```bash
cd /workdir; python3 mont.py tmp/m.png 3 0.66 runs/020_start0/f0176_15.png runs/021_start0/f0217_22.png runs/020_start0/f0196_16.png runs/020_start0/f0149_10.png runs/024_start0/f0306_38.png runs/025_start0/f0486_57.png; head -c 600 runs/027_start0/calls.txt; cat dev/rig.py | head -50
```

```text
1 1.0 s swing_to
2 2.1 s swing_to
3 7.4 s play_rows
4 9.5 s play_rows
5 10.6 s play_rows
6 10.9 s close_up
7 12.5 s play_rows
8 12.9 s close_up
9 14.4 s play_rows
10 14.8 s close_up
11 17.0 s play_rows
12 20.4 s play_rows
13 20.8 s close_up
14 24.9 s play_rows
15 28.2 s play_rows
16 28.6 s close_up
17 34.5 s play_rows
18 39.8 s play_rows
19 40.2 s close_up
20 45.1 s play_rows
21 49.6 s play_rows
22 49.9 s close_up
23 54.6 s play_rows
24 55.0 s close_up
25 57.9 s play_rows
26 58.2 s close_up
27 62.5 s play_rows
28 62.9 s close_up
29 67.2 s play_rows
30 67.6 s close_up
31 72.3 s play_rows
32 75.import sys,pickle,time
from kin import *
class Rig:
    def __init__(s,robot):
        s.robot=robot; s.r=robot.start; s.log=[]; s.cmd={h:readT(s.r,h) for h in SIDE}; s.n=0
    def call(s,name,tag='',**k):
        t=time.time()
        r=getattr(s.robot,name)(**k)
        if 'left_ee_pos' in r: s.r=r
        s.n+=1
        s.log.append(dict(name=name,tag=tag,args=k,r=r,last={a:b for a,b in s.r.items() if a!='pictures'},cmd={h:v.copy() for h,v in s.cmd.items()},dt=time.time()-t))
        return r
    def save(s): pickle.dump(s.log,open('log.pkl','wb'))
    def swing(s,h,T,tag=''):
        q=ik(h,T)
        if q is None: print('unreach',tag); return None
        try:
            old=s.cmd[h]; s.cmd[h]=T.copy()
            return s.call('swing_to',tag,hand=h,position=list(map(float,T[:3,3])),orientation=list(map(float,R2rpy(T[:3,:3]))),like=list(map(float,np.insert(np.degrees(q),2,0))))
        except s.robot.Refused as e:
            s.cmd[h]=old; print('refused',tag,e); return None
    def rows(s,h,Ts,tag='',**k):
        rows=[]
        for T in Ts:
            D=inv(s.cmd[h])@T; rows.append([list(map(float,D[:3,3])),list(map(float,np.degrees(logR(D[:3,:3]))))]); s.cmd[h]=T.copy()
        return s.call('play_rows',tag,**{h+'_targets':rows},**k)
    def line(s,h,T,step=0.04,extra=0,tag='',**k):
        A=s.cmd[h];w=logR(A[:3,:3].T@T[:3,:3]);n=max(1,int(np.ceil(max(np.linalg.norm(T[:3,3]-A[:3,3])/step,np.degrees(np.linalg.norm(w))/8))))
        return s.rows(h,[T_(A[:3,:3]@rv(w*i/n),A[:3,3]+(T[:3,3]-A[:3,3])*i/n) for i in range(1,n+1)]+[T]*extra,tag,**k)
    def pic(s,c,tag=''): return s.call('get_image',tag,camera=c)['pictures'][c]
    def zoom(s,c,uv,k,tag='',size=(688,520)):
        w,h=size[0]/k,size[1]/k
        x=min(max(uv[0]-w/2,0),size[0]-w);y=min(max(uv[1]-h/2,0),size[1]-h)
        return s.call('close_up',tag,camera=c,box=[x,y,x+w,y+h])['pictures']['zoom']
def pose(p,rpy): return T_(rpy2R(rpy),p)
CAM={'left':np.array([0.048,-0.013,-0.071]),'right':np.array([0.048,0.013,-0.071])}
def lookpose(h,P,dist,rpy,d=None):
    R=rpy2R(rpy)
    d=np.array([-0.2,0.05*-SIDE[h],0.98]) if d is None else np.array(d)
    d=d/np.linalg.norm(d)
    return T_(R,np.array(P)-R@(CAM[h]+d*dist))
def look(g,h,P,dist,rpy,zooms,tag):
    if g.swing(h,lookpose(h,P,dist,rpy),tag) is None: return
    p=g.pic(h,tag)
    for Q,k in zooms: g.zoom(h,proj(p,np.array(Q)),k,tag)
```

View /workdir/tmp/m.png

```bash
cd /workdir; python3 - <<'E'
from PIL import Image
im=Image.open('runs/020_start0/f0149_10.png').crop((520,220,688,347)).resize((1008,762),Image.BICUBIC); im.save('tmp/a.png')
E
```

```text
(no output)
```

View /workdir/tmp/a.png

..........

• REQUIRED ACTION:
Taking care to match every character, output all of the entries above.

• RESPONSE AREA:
```bash
cd /workdir; python3 mont.py tmp/m.png 3 0.66 runs/020_start0/f0176_15.png runs/021_start0/f0217_22.png runs/020_start0/f0196_16.png runs/020_start0/f0149_10.png runs/024_start0/f0306_38.png runs/025_start0/f0486_57.png; head -c 600 runs/027_start0/calls.txt; cat dev/rig.py | head -50
```

```text
1 1.0 s swing_to
2 2.1 s swing_to
3 7.4 s play_rows
4 9.5 s play_rows
5 10.6 s play_rows
6 10.9 s close_up
7 12.5 s play_rows
8 12.9 s close_up
9 14.4 s play_rows
10 14.8 s close_up
11 17.0 s play_rows
12 20.4 s play_rows
13 20.8 s close_up
14 24.9 s play_rows
15 28.2 s play_rows
16 28.6 s close_up
17 34.5 s play_rows
18 39.8 s play_rows
19 40.2 s close_up
20 45.1 s play_rows
21 49.6 s play_rows
22 49.9 s close_up
23 54.6 s play_rows
24 55.0 s close_up
25 57.9 s play_rows
26 58.2 s close_up
27 62.5 s play_rows
28 62.9 s close_up
29 67.2 s play_rows
30 67.6 s close_up
31 72.3 s play_rows
32 75.import sys,pickle,time
from kin import *
class Rig:
    def __init__(s,robot):
        s.robot=robot; s.r=robot.start; s.log=[]; s.cmd={h:readT(s.r,h) for h in SIDE}; s.n=0
    def call(s,name,tag='',**k):
        t=time.time()
        r=getattr(s.robot,name)(**k)
        if 'left_ee_pos' in r: s.r=r
        s.n+=1
        s.log.append(dict(name=name,tag=tag,args=k,r=r,last={a:b for a,b in s.r.items() if a!='pictures'},cmd={h:v.copy() for h,v in s.cmd.items()},dt=time.time()-t))
        return r
    def save(s): pickle.dump(s.log,open('log.pkl','wb'))
    def swing(s,h,T,tag=''):
        q=ik(h,T)
        if q is None: print('unreach',tag); return None
        try:
            old=s.cmd[h]; s.cmd[h]=T.copy()
            return s.call('swing_to',tag,hand=h,position=list(map(float,T[:3,3])),orientation=list(map(float,R2rpy(T[:3,:3]))),like=list(map(float,np.insert(np.degrees(q),2,0))))
        except s.robot.Refused as e:
            s.cmd[h]=old; print('refused',tag,e); return None
    def rows(s,h,Ts,tag='',**k):
        rows=[]
        for T in Ts:
            D=inv(s.cmd[h])@T; rows.append([list(map(float,D[:3,3])),list(map(float,np.degrees(logR(D[:3,:3]))))]); s.cmd[h]=T.copy()
        return s.call('play_rows',tag,**{h+'_targets':rows},**k)
    def line(s,h,T,step=0.04,extra=0,tag='',**k):
        A=s.cmd[h];w=logR(A[:3,:3].T@T[:3,:3]);n=max(1,int(np.ceil(max(np.linalg.norm(T[:3,3]-A[:3,3])/step,np.degrees(np.linalg.norm(w))/8))))
        return s.rows(h,[T_(A[:3,:3]@rv(w*i/n),A[:3,3]+(T[:3,3]-A[:3,3])*i/n) for i in range(1,n+1)]+[T]*extra,tag,**k)
    def pic(s,c,tag=''): return s.call('get_image',tag,camera=c)['pictures'][c]
    def zoom(s,c,uv,k,tag='',size=(688,520)):
        w,h=size[0]/k,size[1]/k
        x=min(max(uv[0]-w/2,0),size[0]-w);y=min(max(uv[1]-h/2,0),size[1]-h)
        return s.call('close_up',tag,camera=c,box=[x,y,x+w,y+h])['pictures']['zoom']
def pose(p,rpy): return T_(rpy2R(rpy),p)
CAM={'left':np.array([0.048,-0.013,-0.071]),'right':np.array([0.048,0.013,-0.071])}
def lookpose(h,P,dist,rpy,d=None):
    R=rpy2R(rpy)
    d=np.array([-0.2,0.05*-SIDE[h],0.98]) if d is None else np.array(d)
    d=d/np.linalg.norm(d)
    return T_(R,np.array(P)-R@(CAM[h]+d*dist))
def look(g,h,P,dist,rpy,zooms,tag):
    if g.swing(h,lookpose(h,P,dist,rpy),tag) is None: return
    p=g.pic(h,tag)
    for Q,k in zooms: g.zoom(h,proj(p,np.array(Q)),k,tag)
```

View /workdir/tmp/m.png

```bash
cd /workdir; python3 - <<'E'
from PIL import Image
im=Image.open('runs/020_start0/f0149_10.png').crop((520,220,688,347)).resize((1008,762),Image.BICUBIC); im.save('tmp/a.png')
E
```

```text
(no output)
```

View /workdir/tmp/a.png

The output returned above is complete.